Abstract:
The sliding guide for a floating caliper disc brake comprises, at one side of the brake disc, two axially extending pins secured to the brake support and projecting through elastic bushings inserted in guide holes in the brake caliper and, at the other side of the disc, there are provided projections at the ends of the brake support arms extending over the edge of the disc, one projection holding the caliper radially outwardly and the other projection holding the caliper radially inwardly. Thus, the caliper is guided in a definite position without jamming.

Description:
BACKGROUND OF THE INVENTION 
     This invention relates to a sliding guide for a floating caliper of a disc brake, in particular for automotive vehicles, wherein a brake support member has four surfaces spaced from each other to guide the caliper in an axial direction, and wherein the caliper bears against a first pair of the four guiding surfaces radially from the inside and against a second pair of the four guiding surfaces radially from the outside. 

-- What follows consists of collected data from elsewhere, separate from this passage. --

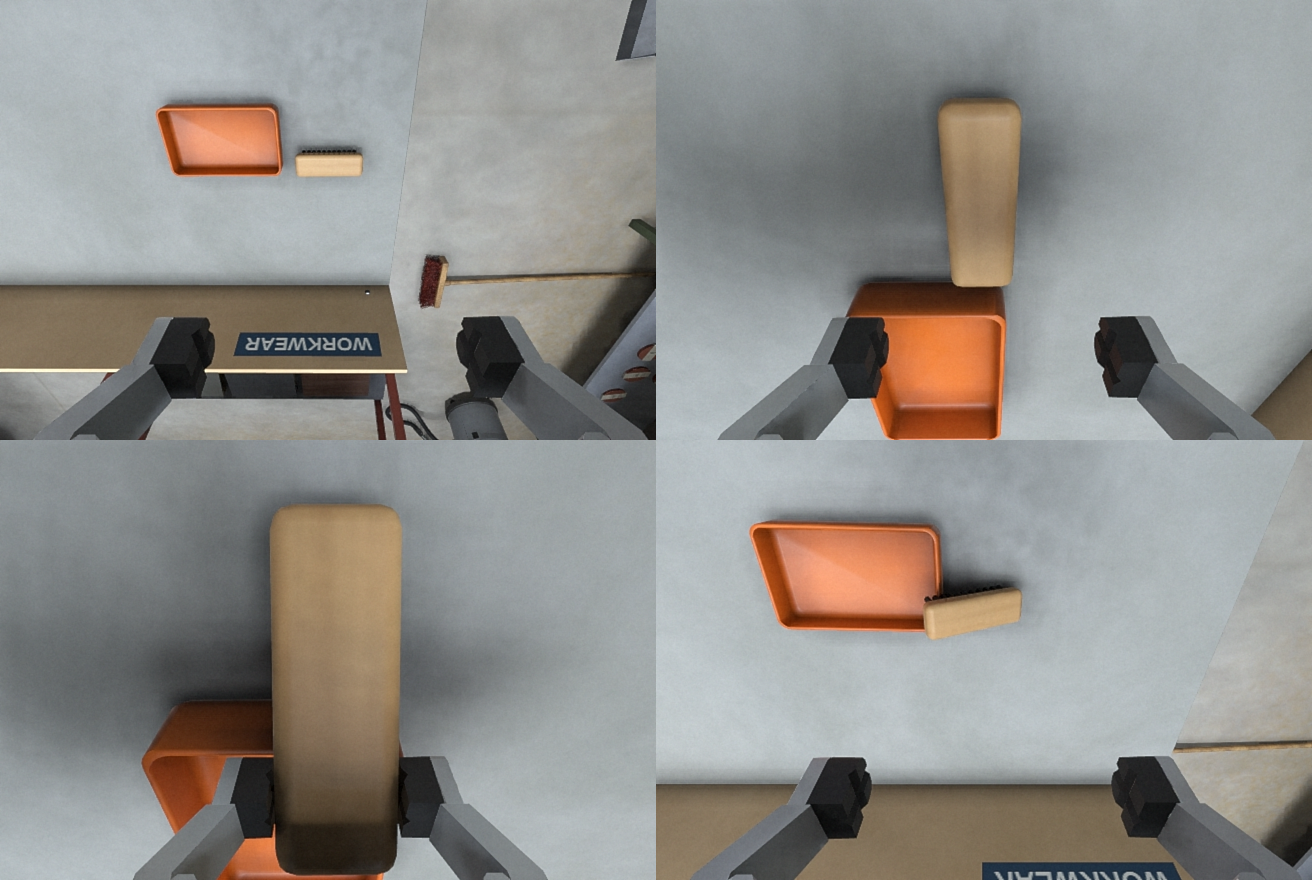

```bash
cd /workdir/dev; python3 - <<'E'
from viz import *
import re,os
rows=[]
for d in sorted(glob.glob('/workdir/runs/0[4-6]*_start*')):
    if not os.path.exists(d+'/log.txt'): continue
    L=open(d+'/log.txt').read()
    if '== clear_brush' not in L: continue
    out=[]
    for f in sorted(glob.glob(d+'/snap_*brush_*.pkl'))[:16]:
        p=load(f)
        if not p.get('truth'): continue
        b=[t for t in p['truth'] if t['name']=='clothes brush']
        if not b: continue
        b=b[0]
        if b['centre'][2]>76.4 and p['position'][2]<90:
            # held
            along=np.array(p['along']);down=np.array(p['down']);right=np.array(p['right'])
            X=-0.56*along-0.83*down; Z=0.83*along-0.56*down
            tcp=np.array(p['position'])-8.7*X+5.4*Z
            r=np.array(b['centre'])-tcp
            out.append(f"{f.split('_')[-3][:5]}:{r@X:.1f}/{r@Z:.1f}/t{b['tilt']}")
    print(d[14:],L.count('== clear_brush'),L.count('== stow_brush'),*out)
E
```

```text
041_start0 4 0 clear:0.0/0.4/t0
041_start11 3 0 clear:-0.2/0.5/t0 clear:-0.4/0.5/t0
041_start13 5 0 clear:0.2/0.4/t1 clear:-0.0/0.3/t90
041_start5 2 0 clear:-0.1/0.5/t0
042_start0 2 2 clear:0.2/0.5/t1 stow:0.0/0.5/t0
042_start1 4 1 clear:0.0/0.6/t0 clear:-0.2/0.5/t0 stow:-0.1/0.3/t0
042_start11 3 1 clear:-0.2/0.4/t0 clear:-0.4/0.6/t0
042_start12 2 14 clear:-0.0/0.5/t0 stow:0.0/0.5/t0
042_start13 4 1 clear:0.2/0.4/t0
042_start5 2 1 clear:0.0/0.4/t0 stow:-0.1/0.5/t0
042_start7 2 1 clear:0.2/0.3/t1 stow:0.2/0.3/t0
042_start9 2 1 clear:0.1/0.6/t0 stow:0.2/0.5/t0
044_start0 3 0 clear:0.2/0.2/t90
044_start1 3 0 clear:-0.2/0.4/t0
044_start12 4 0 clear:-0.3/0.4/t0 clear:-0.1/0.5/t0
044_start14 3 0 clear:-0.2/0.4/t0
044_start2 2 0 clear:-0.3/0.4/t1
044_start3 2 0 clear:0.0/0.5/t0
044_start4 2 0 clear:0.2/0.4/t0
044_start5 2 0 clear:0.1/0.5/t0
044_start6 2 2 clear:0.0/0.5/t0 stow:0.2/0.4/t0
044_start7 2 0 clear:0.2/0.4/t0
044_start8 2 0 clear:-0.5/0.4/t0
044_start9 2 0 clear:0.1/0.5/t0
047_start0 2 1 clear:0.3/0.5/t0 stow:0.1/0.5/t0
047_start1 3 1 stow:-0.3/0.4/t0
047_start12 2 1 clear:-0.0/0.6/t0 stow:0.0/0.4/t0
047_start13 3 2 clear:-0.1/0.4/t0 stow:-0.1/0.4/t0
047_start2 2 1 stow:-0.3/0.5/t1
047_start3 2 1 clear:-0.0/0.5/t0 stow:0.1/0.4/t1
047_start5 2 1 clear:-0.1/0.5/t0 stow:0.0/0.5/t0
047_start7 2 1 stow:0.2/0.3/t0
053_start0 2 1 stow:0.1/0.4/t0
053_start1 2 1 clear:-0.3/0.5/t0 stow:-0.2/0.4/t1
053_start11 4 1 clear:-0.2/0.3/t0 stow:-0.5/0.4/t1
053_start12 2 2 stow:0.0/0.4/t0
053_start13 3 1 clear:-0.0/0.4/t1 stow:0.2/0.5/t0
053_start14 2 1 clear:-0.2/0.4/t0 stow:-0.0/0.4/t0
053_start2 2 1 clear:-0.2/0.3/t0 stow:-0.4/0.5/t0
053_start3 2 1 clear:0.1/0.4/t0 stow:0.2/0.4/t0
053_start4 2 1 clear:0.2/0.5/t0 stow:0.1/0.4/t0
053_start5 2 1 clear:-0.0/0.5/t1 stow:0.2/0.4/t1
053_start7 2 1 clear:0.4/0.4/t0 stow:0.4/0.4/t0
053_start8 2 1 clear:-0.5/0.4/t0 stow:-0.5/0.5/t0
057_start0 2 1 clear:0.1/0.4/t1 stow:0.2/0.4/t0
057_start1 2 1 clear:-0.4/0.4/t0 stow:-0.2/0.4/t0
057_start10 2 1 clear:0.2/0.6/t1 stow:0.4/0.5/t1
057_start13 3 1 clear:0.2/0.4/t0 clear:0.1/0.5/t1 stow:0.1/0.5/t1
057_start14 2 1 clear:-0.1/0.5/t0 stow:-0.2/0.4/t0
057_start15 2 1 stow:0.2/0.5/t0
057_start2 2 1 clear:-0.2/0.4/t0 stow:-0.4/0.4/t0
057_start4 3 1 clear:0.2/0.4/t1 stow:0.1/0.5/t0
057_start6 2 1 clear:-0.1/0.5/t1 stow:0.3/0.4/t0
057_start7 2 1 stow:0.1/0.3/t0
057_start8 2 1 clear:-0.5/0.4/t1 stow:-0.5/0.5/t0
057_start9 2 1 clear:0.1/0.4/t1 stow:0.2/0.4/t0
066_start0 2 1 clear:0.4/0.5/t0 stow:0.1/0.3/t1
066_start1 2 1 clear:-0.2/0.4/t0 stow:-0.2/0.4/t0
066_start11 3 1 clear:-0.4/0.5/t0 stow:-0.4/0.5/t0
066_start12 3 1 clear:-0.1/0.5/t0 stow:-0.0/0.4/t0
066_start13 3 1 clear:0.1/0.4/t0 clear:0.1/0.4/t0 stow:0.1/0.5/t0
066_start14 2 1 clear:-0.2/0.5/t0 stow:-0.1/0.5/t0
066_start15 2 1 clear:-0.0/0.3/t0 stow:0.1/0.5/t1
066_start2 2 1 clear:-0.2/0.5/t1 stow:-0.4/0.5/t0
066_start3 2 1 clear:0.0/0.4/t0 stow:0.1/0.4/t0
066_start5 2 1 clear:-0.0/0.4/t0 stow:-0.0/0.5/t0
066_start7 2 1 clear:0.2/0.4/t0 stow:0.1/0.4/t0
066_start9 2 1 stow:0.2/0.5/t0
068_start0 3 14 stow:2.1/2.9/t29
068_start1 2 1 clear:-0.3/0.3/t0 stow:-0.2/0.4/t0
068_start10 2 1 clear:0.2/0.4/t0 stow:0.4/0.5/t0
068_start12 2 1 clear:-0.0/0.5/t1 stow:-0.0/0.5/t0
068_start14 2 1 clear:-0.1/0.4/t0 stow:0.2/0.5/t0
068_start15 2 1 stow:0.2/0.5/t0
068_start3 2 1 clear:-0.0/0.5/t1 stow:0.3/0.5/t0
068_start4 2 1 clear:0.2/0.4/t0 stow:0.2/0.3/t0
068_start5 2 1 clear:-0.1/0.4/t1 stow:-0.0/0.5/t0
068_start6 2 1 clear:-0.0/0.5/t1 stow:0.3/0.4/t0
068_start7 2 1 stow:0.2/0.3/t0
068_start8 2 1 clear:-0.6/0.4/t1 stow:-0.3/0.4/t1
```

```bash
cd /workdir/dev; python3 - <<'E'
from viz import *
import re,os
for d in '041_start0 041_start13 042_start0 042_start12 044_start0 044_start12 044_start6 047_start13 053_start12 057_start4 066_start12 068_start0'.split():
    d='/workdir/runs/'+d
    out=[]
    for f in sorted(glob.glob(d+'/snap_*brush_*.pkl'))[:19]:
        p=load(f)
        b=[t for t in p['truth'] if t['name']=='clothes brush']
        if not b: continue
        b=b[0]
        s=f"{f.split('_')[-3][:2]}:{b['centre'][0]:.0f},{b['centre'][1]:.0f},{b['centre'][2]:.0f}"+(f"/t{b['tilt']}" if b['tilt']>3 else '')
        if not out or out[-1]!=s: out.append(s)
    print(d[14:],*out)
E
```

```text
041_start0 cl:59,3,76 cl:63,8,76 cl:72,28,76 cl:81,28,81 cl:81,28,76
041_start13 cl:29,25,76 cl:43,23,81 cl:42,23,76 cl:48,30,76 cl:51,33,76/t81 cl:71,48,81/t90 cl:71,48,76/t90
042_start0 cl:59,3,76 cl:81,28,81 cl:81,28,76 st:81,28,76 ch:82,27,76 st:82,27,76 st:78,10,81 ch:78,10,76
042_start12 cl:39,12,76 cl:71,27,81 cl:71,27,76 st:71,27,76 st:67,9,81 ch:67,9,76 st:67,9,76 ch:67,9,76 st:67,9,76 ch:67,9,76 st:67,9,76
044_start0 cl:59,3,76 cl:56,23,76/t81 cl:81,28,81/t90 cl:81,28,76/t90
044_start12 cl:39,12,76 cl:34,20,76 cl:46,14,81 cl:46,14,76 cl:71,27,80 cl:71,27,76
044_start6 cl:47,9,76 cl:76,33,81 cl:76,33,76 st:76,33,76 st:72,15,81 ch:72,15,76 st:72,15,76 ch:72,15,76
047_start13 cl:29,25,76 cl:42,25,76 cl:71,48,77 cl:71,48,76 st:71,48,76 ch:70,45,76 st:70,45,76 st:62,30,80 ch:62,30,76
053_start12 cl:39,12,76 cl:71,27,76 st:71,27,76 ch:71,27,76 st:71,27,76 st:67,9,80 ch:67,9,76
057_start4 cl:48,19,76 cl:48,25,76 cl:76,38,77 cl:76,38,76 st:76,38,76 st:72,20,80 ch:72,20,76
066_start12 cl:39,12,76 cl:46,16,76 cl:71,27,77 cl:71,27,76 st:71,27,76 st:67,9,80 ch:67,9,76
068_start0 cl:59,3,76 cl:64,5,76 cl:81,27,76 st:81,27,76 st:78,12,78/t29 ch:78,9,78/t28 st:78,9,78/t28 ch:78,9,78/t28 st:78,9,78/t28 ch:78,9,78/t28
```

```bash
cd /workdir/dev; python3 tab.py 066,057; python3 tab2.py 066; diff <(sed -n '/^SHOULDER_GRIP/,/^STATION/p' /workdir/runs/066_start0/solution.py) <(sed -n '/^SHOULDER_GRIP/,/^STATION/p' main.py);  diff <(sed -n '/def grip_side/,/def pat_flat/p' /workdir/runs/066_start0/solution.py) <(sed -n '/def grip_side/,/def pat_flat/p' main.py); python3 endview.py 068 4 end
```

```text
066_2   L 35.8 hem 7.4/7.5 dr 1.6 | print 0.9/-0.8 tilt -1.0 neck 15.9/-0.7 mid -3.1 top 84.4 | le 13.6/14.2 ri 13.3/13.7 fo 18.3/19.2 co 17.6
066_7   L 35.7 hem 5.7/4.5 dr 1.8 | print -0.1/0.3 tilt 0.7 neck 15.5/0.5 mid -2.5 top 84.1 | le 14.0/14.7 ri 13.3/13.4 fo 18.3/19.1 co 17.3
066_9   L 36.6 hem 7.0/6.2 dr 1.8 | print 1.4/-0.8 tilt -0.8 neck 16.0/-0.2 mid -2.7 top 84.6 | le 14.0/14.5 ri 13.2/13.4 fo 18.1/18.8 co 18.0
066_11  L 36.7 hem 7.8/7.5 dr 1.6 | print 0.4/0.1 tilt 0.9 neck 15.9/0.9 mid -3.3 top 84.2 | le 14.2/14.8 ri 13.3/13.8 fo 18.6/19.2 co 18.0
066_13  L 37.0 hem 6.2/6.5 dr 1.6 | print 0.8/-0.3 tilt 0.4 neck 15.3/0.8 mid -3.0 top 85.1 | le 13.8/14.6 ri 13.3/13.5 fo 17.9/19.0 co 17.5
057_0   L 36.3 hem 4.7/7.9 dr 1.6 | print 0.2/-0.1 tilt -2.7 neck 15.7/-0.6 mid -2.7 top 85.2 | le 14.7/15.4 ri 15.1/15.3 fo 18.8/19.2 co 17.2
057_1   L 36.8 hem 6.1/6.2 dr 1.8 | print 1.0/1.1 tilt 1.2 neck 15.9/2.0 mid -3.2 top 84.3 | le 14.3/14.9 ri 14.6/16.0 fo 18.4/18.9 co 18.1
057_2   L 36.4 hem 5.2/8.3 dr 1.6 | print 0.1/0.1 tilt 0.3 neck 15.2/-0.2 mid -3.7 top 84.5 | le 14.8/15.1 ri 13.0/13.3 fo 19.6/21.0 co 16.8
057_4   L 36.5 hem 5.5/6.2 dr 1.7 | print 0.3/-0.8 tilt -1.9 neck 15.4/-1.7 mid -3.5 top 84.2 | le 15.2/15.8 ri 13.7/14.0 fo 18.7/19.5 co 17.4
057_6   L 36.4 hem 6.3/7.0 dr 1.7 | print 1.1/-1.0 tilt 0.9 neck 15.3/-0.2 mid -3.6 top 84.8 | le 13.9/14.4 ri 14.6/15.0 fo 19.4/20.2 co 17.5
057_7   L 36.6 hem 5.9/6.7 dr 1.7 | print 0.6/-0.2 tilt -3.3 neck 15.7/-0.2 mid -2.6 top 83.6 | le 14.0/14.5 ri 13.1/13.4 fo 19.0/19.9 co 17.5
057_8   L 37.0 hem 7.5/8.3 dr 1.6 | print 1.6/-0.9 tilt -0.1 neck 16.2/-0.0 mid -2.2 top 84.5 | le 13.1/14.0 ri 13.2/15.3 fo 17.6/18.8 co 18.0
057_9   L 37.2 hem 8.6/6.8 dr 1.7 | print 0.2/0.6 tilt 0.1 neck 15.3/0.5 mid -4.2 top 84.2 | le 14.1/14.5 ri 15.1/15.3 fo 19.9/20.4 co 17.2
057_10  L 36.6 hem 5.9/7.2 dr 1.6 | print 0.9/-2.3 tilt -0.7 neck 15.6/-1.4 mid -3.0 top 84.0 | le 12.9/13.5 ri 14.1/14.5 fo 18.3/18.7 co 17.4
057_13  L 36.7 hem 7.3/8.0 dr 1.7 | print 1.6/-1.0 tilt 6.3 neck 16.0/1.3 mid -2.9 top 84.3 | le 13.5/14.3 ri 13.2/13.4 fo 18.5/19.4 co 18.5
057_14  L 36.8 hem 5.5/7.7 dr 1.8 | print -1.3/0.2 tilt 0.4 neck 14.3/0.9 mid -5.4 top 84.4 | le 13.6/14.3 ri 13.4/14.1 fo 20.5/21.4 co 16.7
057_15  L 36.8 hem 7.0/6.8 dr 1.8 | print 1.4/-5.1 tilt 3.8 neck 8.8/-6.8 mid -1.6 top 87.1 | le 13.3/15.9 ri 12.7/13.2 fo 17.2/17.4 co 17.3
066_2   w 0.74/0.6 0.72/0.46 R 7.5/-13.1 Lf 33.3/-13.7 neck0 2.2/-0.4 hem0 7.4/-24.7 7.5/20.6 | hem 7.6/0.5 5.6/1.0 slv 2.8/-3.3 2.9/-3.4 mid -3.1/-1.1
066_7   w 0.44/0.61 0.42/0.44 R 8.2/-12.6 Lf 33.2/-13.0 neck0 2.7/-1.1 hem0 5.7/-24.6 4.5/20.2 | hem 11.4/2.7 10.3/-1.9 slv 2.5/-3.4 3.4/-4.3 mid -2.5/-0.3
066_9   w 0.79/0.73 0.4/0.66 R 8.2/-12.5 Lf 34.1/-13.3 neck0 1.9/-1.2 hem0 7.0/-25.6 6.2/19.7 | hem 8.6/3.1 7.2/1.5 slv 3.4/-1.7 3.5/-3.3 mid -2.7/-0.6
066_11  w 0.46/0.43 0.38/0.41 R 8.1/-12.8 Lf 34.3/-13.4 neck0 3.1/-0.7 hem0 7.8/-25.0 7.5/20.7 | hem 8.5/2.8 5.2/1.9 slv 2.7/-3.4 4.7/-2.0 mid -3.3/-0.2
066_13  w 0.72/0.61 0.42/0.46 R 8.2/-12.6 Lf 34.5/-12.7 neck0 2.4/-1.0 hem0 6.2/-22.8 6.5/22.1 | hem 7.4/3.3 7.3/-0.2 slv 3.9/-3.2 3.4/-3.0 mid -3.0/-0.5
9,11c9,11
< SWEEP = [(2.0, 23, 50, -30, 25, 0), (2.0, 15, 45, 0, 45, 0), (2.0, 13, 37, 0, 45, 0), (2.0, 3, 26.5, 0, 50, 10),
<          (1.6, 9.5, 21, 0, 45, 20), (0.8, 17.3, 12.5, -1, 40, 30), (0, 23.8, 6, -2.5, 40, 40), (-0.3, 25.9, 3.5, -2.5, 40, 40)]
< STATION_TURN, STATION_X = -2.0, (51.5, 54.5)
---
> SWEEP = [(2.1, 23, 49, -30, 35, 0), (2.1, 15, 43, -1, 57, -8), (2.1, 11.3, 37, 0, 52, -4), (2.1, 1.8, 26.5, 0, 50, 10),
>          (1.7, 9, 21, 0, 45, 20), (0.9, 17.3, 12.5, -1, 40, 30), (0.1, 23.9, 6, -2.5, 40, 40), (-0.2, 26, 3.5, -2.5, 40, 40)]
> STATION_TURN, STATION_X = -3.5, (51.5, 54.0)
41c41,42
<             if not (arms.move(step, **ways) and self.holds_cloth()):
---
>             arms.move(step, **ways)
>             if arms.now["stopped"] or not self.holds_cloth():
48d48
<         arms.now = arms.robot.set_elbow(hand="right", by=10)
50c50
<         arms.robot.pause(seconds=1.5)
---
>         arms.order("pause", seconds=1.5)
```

     In a known sliding guide of this type, as shown, for example, in German Patent DE-OS No. 2,408,519, grooves are provided in the lateral ends of the caliper which are engaged axially by spaced, prismatic guiding pins fastened to arms of the brake support member. A clip spring bearing against the brake support member acts on the caliper in a radial direction such that on the one side of the brake disc the radially outer groove walls, and on the other side of the brake disc the radially inner groove walls of the caliper are in abutment with the guiding pins. Between the opposite groove walls and the guiding pins, a clearance is provided such that contamination and corrosion cannot impair the slidability of the caliper. Although in a radial direction the caliper is supported at the brake support member by four surfaces only, four further surfaces are provided which ensure a sufficient connection between the caliper and the brake support member in the event of a broken spring. In order to obtain an even abutment of the caliper with the original four guiding surfaces, two adjacent guiding surfaces of the known sliding guide are arranged at a relative angle such that the caliper is urged into a central position between these two surfaces by the action of the clip spring. This known sliding guide has proven to be effective in practice, its manufacture, however, is still expensive. 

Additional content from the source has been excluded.